These inconsistencies were also reflected in a meta-analysis by Fanti et al. (2019), in which pooled results of case-control studies showed that RSA was reduced during emotional tasks in children with conduct problems compared to those without. However, no such pooled link between RSA and conduct problems was found in correlational studies. In their recent review, Beauchaine and Bell (2020) suggest that these inconsistencies may be due to high variability in the psychophysiological methods used across studies, including in the statistical approaches used to measure physiological change and in the types or contexts of tasks used to elicit RSA reactivity.

Theoretically, it would be reasonable to expect that higher physiological arousal would be closely linked to more externalizing difficulties. However, children with externalizing tendencies may also experience a blunted physiological response to certain emotional stimuli (e.g., in response to the fear shown by victims), reflecting atypicalities in the regulation and processing of important social cues gleaned from emotional information (Colasante et al., 2021). Thus, children with externalizing difficulties may not only be disinhibited in their own emotional and aggressive tendencies, but also inhibited in their capacity to respond to others’ emotional expressions and responses in social situations (e.g., Marsh et al., 2008). Echoing Beauchaine and Bell’s (2020) discussion, the mixed findings in extant literature reviewed above suggest that there may be a previously unconsidered approach that better captures the role of physiological dysregulation in childhood externalizing behavior.

Physiological Fluctuations as a Marker of Dysregulation

In the present study, we propose that an examination of intra-individual fluctuations in physiological data across a rapid array of data points, sequentially unfolding across seconds, may provide regulatory information not available from traditional approaches focused on mean-level data. The mixed findings from previous research have been largely derived from mean levels of physiological response, which average variability. Fluctuations lost in such approaches may actually reveal the dynamic physiological processes underlying dysregulation. Dysregulation is not static, but rather is inherently characterized by moment-to-moment variability in response to unfolding situations (Beauchaine & Bell, 2020). Thus, it may be best captured through intensive longitudinal measurement of physiology across short time scales that allows for consideration of the fluctuations connecting data points within children, rather than averaging absolute scores across data points and assuming that children’s resulting mean-level physiology relative to others’ levels are indicative of dysregulation. The same argument may be applied to assessing simple mean-level changes in physiology from one time point to another (i.e., physiological change or reactivity scores); such approaches often dilute meaningful variability within each time period when constructing the change score.
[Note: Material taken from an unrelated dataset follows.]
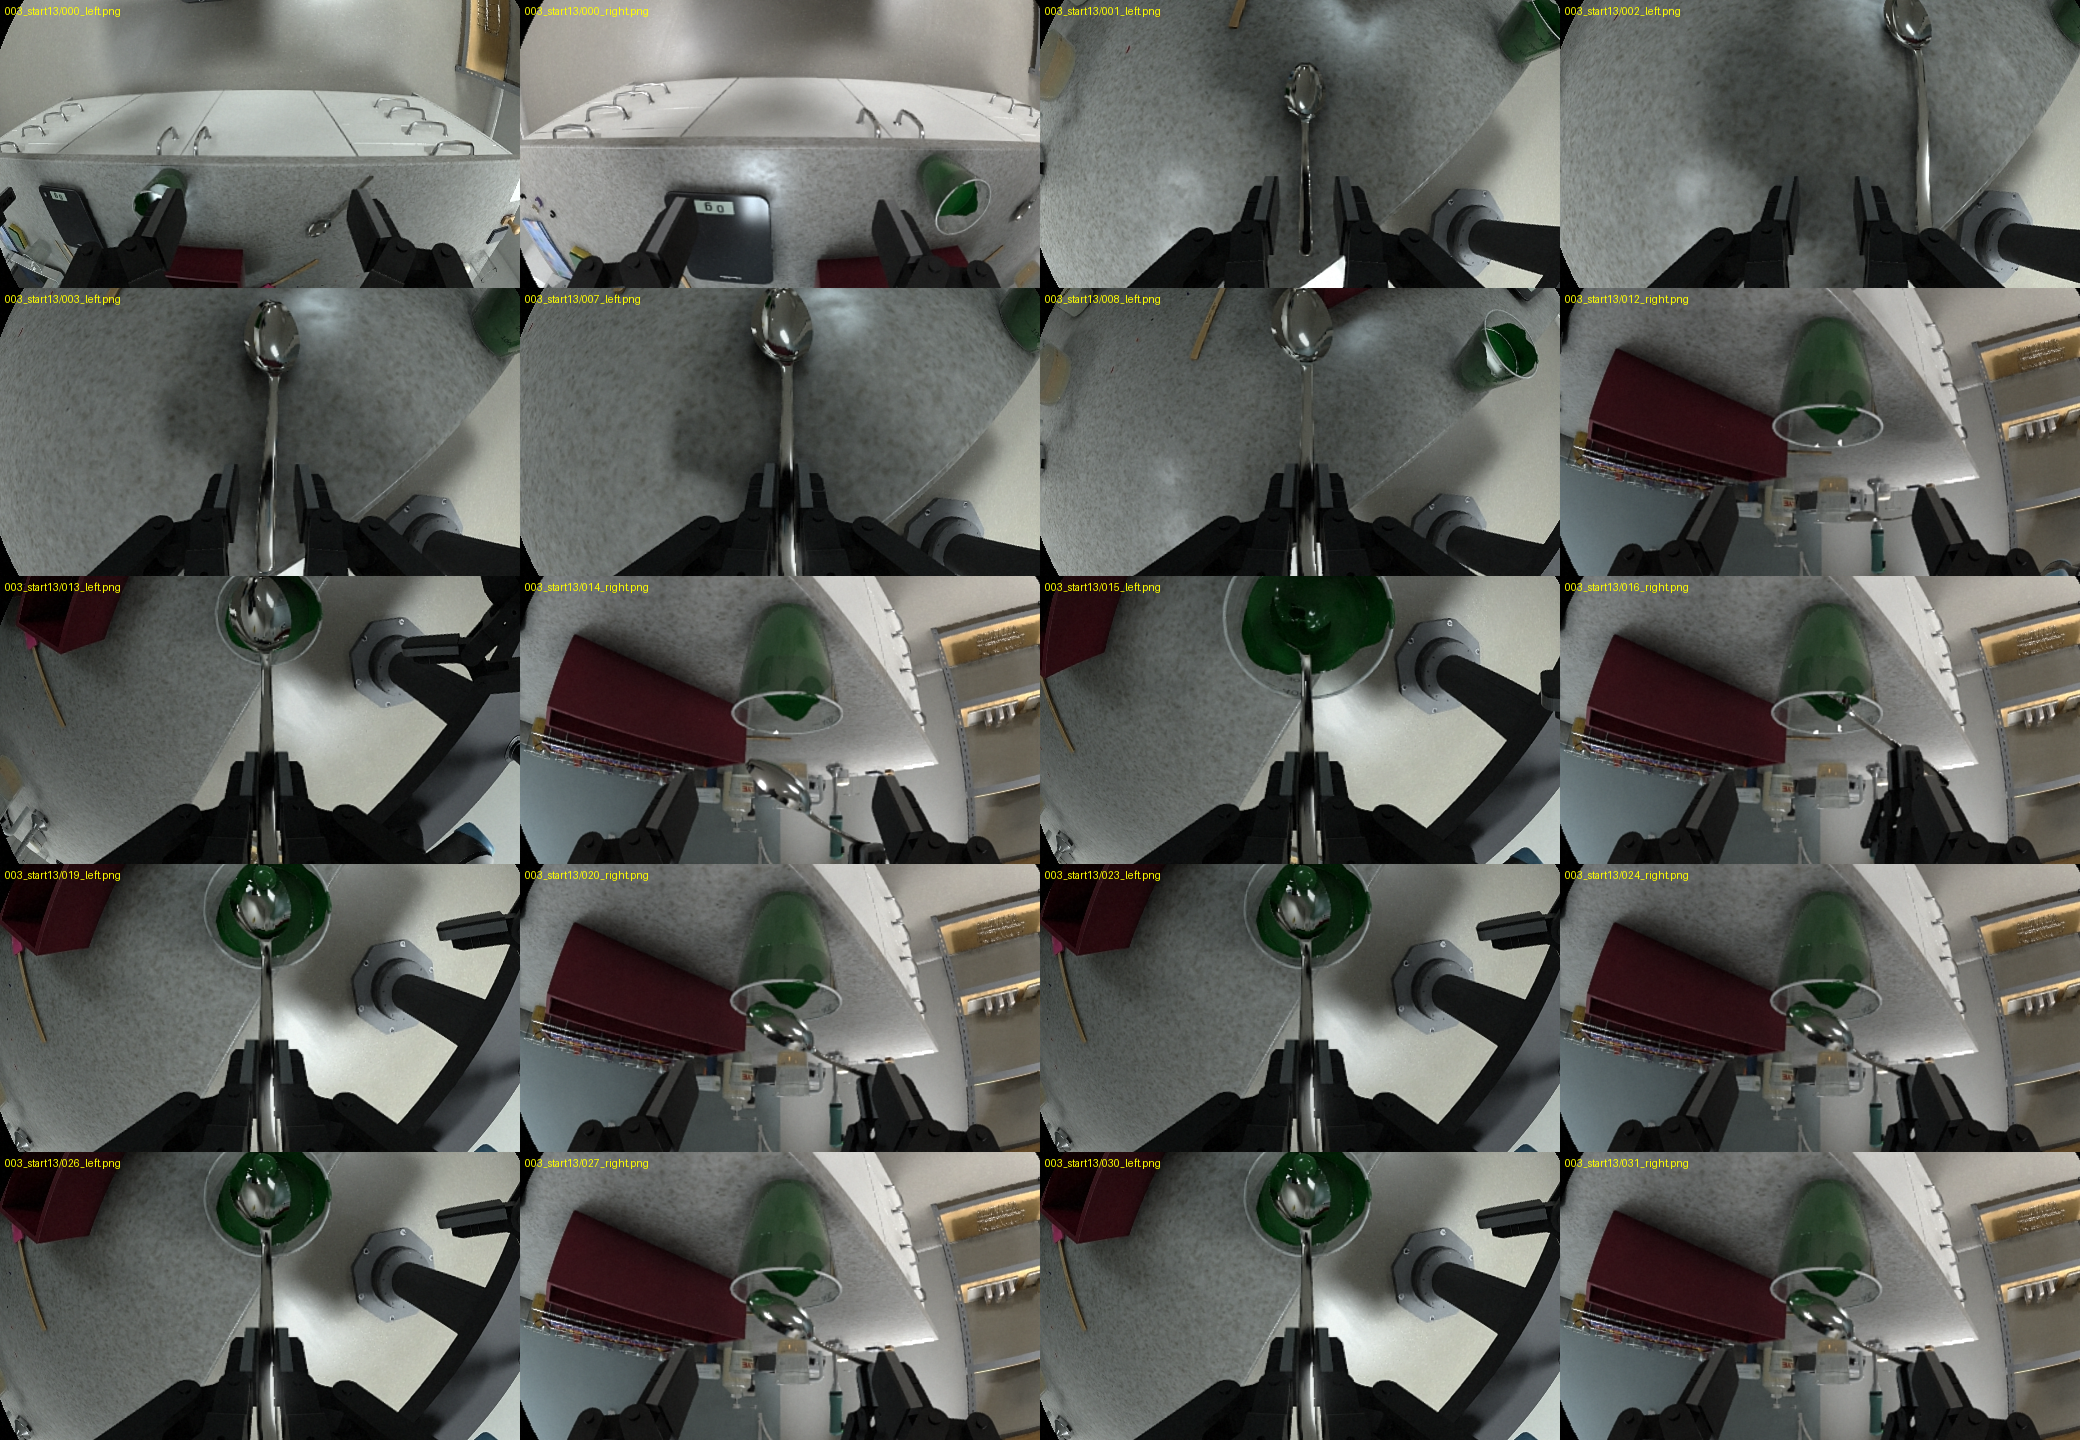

Intensive longitudinal data (ILD), wherein multiple datapoints are collected in sequence over a relatively short and defined period of time, is growing in popularity in physiological research due to its unique ability to capture complex biopsychological processes as they unfold over time within a given person (Dunton et al., 2021; Hamaker et al., 2018). A variety of extant studies have explored self-regulation constructs using ILD. For example, Hoeppner and colleagues (2007) collected multiple heart rate reactivity measurements amidst a series of stressful events and rest periods for children with autism. ILD can also be used to examine (dys)regulation in non-physiological data, such as through questionnaire-based ecological momentary assessment (EMA). Roos and colleagues (2020) have reviewed studies using EMA to examine use of self-reported cognitive regulation strategies in substance users, while studies reviewed in Bentley and colleagues (2021) used EMA to examine self-injurious thoughts and behaviors unfolding in daily life.

The appropriate time scale for ILD depends on the type of measure being used. Studies employing EMA, for example, largely collect data using time scales of hours or days (Bentley et al., 2021). Certain biomedical measures, including electrocardiography and electroencephalography, can leverage high sampling rates to obtain datapoints of rapidly changing physiology on ultra-short time scales of seconds or shorter (Nakamura et al., 2016). For cardiac measures, it is standard practice to capture datapoints on a timescale of seconds, most commonly utilizing 10-second (s) time bins (Goldberger et al., 2017).

A reliable physiological indicator of regulation that can be used on ultra-short time scales is the root mean square of successive differences (RMSSD) of beat-to-beat intervals (Shaffer & Ginsberg, 2017). RMSSD is a quantification of respiratory sinus arrhythmia (RSA), a measurement increasingly preferred in the biopsychological literature as it indicates activity in the parasympathetic regulatory branch of the autonomic nervous system (Beauchaine & Bell, 2020). Since parasympathetic activity reflects a ‘rest-and-digest’ regulatory response or lack thereof, assessing fluctuations in RMSSD across a series of ultra-short time points may serve as a useful approach to measuring each child’s physiological (dys)regulation in the moment. In the present study, we adopted an exploratory approach of measuring RMSSD in 5-s intervals to ensure sufficient measurement occasions for ILD across our experimental task.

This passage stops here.